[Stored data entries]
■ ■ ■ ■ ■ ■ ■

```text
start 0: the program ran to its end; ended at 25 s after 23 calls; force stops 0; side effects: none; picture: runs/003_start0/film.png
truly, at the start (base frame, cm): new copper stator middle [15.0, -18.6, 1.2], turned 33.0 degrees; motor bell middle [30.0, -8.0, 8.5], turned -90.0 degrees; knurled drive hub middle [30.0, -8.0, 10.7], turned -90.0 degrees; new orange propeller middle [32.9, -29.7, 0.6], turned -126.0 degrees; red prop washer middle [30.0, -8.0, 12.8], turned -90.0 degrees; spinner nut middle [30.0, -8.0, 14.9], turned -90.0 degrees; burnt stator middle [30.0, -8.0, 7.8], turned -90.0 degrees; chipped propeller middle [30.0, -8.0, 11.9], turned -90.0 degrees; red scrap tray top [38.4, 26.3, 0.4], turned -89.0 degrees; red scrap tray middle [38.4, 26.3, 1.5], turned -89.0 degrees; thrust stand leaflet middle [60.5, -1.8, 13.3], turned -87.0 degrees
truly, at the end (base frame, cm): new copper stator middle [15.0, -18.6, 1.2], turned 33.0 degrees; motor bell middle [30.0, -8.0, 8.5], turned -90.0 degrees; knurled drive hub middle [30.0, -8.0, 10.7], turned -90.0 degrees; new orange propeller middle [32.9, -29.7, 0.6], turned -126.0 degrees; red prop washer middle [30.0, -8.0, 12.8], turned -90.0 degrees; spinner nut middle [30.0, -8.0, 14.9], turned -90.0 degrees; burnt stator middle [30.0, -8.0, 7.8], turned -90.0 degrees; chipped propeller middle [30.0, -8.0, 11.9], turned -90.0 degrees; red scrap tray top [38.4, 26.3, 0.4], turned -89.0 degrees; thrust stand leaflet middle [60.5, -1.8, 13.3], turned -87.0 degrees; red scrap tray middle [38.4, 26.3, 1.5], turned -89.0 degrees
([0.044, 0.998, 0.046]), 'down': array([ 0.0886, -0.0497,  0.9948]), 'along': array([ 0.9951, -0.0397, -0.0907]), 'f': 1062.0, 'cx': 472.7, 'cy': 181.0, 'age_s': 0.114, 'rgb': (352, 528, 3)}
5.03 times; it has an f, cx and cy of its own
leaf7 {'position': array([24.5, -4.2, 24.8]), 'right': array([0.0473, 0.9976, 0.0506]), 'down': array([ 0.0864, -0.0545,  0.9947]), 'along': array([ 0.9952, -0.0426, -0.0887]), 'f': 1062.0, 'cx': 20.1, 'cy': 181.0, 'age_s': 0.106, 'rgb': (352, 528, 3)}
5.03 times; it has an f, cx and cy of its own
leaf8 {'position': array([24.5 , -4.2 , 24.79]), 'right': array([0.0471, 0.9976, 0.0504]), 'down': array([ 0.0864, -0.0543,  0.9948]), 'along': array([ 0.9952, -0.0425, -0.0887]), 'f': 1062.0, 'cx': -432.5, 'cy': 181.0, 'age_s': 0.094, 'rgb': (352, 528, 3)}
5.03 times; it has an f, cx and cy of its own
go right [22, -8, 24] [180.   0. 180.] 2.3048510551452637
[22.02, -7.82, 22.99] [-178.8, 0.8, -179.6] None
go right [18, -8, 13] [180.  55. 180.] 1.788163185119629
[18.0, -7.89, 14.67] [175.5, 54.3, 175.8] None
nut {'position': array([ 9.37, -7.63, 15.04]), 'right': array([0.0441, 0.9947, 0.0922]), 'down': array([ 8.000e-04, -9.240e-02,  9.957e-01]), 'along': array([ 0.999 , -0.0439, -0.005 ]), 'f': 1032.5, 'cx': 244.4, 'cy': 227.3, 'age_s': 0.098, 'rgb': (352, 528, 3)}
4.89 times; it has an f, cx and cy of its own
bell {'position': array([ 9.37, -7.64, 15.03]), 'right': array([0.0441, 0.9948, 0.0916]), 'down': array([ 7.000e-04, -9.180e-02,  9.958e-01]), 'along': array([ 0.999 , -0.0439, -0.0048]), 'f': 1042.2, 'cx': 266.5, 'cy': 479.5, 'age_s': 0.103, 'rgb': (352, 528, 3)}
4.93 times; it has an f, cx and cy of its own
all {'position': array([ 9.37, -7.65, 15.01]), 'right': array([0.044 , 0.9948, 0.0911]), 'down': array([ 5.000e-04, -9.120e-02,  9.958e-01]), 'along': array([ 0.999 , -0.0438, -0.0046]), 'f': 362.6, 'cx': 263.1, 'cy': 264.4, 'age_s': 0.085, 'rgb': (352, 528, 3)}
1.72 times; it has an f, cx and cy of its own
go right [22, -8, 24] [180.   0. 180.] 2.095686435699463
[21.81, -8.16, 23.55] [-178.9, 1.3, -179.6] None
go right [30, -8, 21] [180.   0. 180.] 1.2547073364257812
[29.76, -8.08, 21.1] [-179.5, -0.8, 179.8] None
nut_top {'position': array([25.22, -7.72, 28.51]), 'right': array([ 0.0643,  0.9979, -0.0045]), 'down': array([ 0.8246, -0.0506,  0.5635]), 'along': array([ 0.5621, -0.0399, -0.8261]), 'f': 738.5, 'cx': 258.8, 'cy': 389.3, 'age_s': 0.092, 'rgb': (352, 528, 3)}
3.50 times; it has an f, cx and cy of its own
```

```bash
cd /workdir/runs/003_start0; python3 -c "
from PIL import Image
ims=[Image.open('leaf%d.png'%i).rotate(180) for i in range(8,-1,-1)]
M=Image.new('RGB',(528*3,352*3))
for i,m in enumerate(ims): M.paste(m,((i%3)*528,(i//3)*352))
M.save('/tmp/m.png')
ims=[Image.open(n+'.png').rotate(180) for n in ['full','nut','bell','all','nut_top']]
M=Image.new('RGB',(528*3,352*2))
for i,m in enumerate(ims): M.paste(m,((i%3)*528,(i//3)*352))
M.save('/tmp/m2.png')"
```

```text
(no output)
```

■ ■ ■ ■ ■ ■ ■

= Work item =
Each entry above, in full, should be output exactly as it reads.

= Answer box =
```text
start 0: the program ran to its end; ended at 25 s after 23 calls; force stops 0; side effects: none; picture: runs/003_start0/film.png
truly, at the start (base frame, cm): new copper stator middle [15.0, -18.6, 1.2], turned 33.0 degrees; motor bell middle [30.0, -8.0, 8.5], turned -90.0 degrees; knurled drive hub middle [30.0, -8.0, 10.7], turned -90.0 degrees; new orange propeller middle [32.9, -29.7, 0.6], turned -126.0 degrees; red prop washer middle [30.0, -8.0, 12.8], turned -90.0 degrees; spinner nut middle [30.0, -8.0, 14.9], turned -90.0 degrees; burnt stator middle [30.0, -8.0, 7.8], turned -90.0 degrees; chipped propeller middle [30.0, -8.0, 11.9], turned -90.0 degrees; red scrap tray top [38.4, 26.3, 0.4], turned -89.0 degrees; red scrap tray middle [38.4, 26.3, 1.5], turned -89.0 degrees; thrust stand leaflet middle [60.5, -1.8, 13.3], turned -87.0 degrees
truly, at the end (base frame, cm): new copper stator middle [15.0, -18.6, 1.2], turned 33.0 degrees; motor bell middle [30.0, -8.0, 8.5], turned -90.0 degrees; knurled drive hub middle [30.0, -8.0, 10.7], turned -90.0 degrees; new orange propeller middle [32.9, -29.7, 0.6], turned -126.0 degrees; red prop washer middle [30.0, -8.0, 12.8], turned -90.0 degrees; spinner nut middle [30.0, -8.0, 14.9], turned -90.0 degrees; burnt stator middle [30.0, -8.0, 7.8], turned -90.0 degrees; chipped propeller middle [30.0, -8.0, 11.9], turned -90.0 degrees; red scrap tray top [38.4, 26.3, 0.4], turned -89.0 degrees; thrust stand leaflet middle [60.5, -1.8, 13.3], turned -87.0 degrees; red scrap tray middle [38.4, 26.3, 1.5], turned -89.0 degrees
([0.044, 0.998, 0.046]), 'down': array([ 0.0886, -0.0497,  0.9948]), 'along': array([ 0.9951, -0.0397, -0.0907]), 'f': 1062.0, 'cx': 472.7, 'cy': 181.0, 'age_s': 0.114, 'rgb': (352, 528, 3)}
5.03 times; it has an f, cx and cy of its own
leaf7 {'position': array([24.5, -4.2, 24.8]), 'right': array([0.0473, 0.9976, 0.0506]), 'down': array([ 0.0864, -0.0545,  0.9947]), 'along': array([ 0.9952, -0.0426, -0.0887]), 'f': 1062.0, 'cx': 20.1, 'cy': 181.0, 'age_s': 0.106, 'rgb': (352, 528, 3)}
5.03 times; it has an f, cx and cy of its own
leaf8 {'position': array([24.5 , -4.2 , 24.79]), 'right': array([0.0471, 0.9976, 0.0504]), 'down': array([ 0.0864, -0.0543,  0.9948]), 'along': array([ 0.9952, -0.0425, -0.0887]), 'f': 1062.0, 'cx': -432.5, 'cy': 181.0, 'age_s': 0.094, 'rgb': (352, 528, 3)}
5.03 times; it has an f, cx and cy of its own
go right [22, -8, 24] [180.   0. 180.] 2.3048510551452637
[22.02, -7.82, 22.99] [-178.8, 0.8, -179.6] None
go right [18, -8, 13] [180.  55. 180.] 1.788163185119629
[18.0, -7.89, 14.67] [175.5, 54.3, 175.8] None
nut {'position': array([ 9.37, -7.63, 15.04]), 'right': array([0.0441, 0.9947, 0.0922]), 'down': array([ 8.000e-04, -9.240e-02,  9.957e-01]), 'along': array([ 0.999 , -0.0439, -0.005 ]), 'f': 1032.5, 'cx': 244.4, 'cy': 227.3, 'age_s': 0.098, 'rgb': (352, 528, 3)}
4.89 times; it has an f, cx and cy of its own
bell {'position': array([ 9.37, -7.64, 15.03]), 'right': array([0.0441, 0.9948, 0.0916]), 'down': array([ 7.000e-04, -9.180e-02,  9.958e-01]), 'along': array([ 0.999 , -0.0439, -0.0048]), 'f': 1042.2, 'cx': 266.5, 'cy': 479.5, 'age_s': 0.103, 'rgb': (352, 528, 3)}
4.93 times; it has an f, cx and cy of its own
all {'position': array([ 9.37, -7.65, 15.01]), 'right': array([0.044 , 0.9948, 0.0911]), 'down': array([ 5.000e-04, -9.120e-02,  9.958e-01]), 'along': array([ 0.999 , -0.0438, -0.0046]), 'f': 362.6, 'cx': 263.1, 'cy': 264.4, 'age_s': 0.085, 'rgb': (352, 528, 3)}
1.72 times; it has an f, cx and cy of its own
go right [22, -8, 24] [180.   0. 180.] 2.095686435699463
[21.81, -8.16, 23.55] [-178.9, 1.3, -179.6] None
go right [30, -8, 21] [180.   0. 180.] 1.2547073364257812
[29.76, -8.08, 21.1] [-179.5, -0.8, 179.8] None
nut_top {'position': array([25.22, -7.72, 28.51]), 'right': array([ 0.0643,  0.9979, -0.0045]), 'down': array([ 0.8246, -0.0506,  0.5635]), 'along': array([ 0.5621, -0.0399, -0.8261]), 'f': 738.5, 'cx': 258.8, 'cy': 389.3, 'age_s': 0.092, 'rgb': (352, 528, 3)}
3.50 times; it has an f, cx and cy of its own
```

```bash
cd /workdir/runs/003_start0; python3 -c "
from PIL import Image
ims=[Image.open('leaf%d.png'%i).rotate(180) for i in range(8,-1,-1)]
M=Image.new('RGB',(528*3,352*3))
for i,m in enumerate(ims): M.paste(m,((i%3)*528,(i//3)*352))
M.save('/tmp/m.png')
ims=[Image.open(n+'.png').rotate(180) for n in ['full','nut','bell','all','nut_top']]
M=Image.new('RGB',(528*3,352*2))
for i,m in enumerate(ims): M.paste(m,((i%3)*528,(i//3)*352))
M.save('/tmp/m2.png')"
```

```text
(no output)
```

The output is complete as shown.